Dow Hits Record High as Weak Jobs Report Fuels Rally, Nasdaq Slides on Tech Selloff

Wall Street closed out a shortened trading week with a split verdict on Thursday. The Dow Jones Industrial Average powered to a fresh record high, while the Nasdaq Composite and small-cap stocks slid as a weaker-than-expected June jobs report sent investors rotating out of high-flying technology names and into steadier, rate-sensitive sectors. Markets are closed Friday for the Independence Day holiday, so Thursday’s session was the last chance for traders to position themselves before the long weekend.

What Moved Markets

The Dow Jones Industrial Average gained 594.83 points, or 1.14%, to close at 52,900.07, a new all-time high. Twenty-four of the index’s 30 components finished higher, more than enough to offset losses in Caterpillar and UnitedHealth. The S&P 500 was essentially flat, adding just 0.01 points to finish at 7,483.24, as declines in technology stocks canceled out gains elsewhere in the index. The Nasdaq Composite fell 207.36 points, or 0.80%, to 25,832.67, dragged down by a broad pullback in megacap tech and semiconductor names. Small caps fared worse: the Russell 2000 dropped 1.08% to 2,980.05, slipping back below the 3,000 mark.

The driving force behind the day’s action was the June jobs report. The Labor Department said nonfarm payrolls rose by just 57,000 last month, well short of the 115,000 economists had expected and down sharply from a downwardly revised 129,000 in May. The unemployment rate actually ticked down to 4.2%, but that was mostly because fewer people were looking for work, as the labor force participation rate fell to 61.5%, its lowest level since March 2021. Initial jobless claims came in at 215,000, slightly below forecasts.

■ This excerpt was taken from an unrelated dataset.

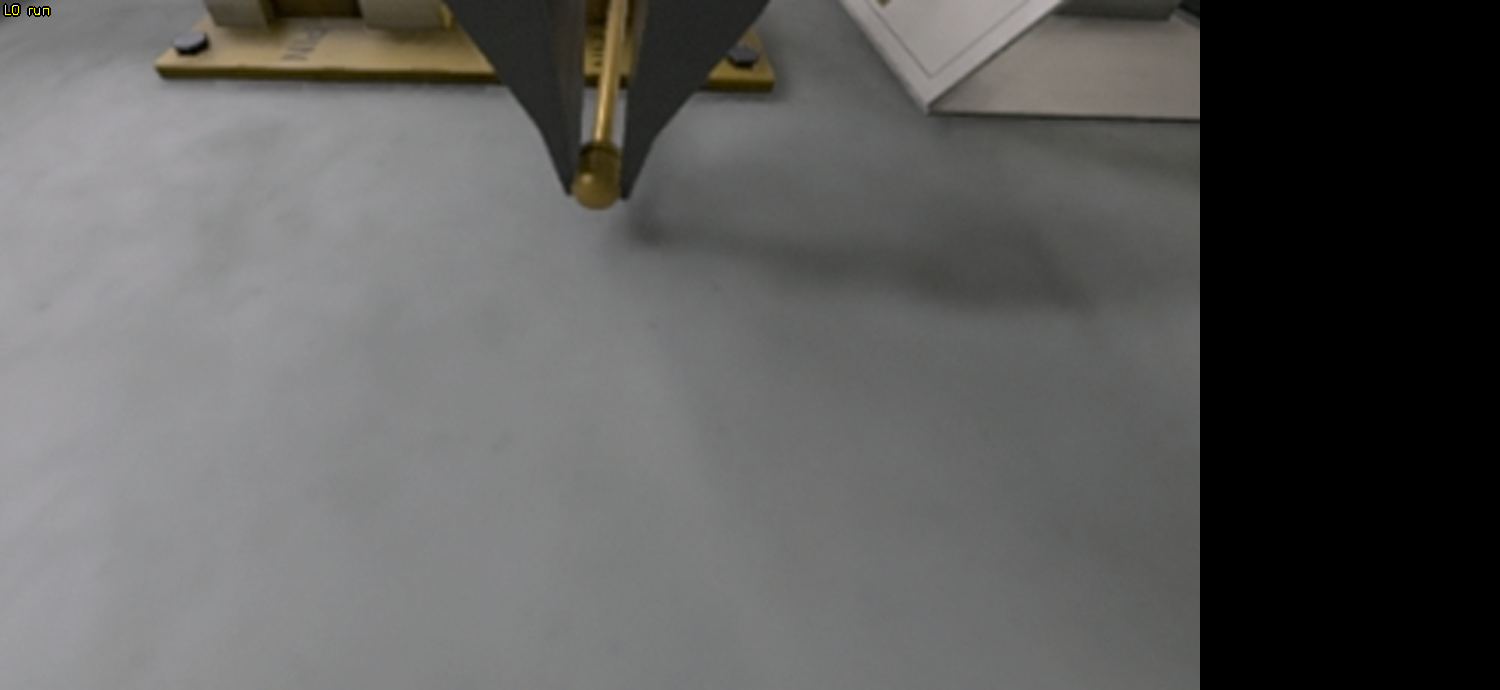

Investors read the soft jobs data as a sign the Federal Reserve will feel less pressure to keep interest rates elevated, which lifted rate-sensitive blue chips. But the same data spooked momentum traders who had piled into this year’s artificial intelligence and semiconductor rally, and money rotated out of those crowded trades and into steadier sectors like health care, consumer staples, and utilities.

Notable Movers

Rivian (RIVN) surged nearly 13% to $19.38 after the electric vehicle maker raised its 2026 delivery guidance to a range of 65,000 to 70,000 vehicles, up from its prior forecast of 62,000 to 67,000, citing stronger-than-expected demand.

Apple (AAPL) gained 4.46% and McDonald’s (MCD) rose 3.34%, the two biggest boosts to the Dow’s record-setting session.

Tesla (TSLA) dropped 6.43% and Meta Platforms (META) fell 3.78%, leading a broader retreat in megacap technology stocks that weighed on the Nasdaq.

Cisco Systems (CSCO) declined 3.9% and Caterpillar (CAT) lost 3.20%, the two biggest drags on the Dow even as the index notched its record close.

Microsoft (MSFT) rose 1.5% after announcing a $2.5 billion investment to launch a new unit, Microsoft Frontier Company, aimed at helping corporate clients deploy artificial intelligence systems.

Looking Ahead

Markets will be closed Friday, July 3, in observance of Independence Day and will reopen for regular trading on Monday, July 6. When trading resumes, investors will be watching whether Thursday’s rotation out of technology and into value and defensive stocks continues, or whether the AI and semiconductor trade regains its footing. Attention is also turning to the second-quarter earnings season, which begins in earnest in the coming weeks; analysts at FactSet currently project S&P 500 earnings growth of roughly 22% year over year, which would mark a second straight quarter of growth above 20%. With the jobs market showing signs of cooling, upcoming inflation data and any commentary from Federal Reserve officials will also be closely watched for clues on the path of interest rates.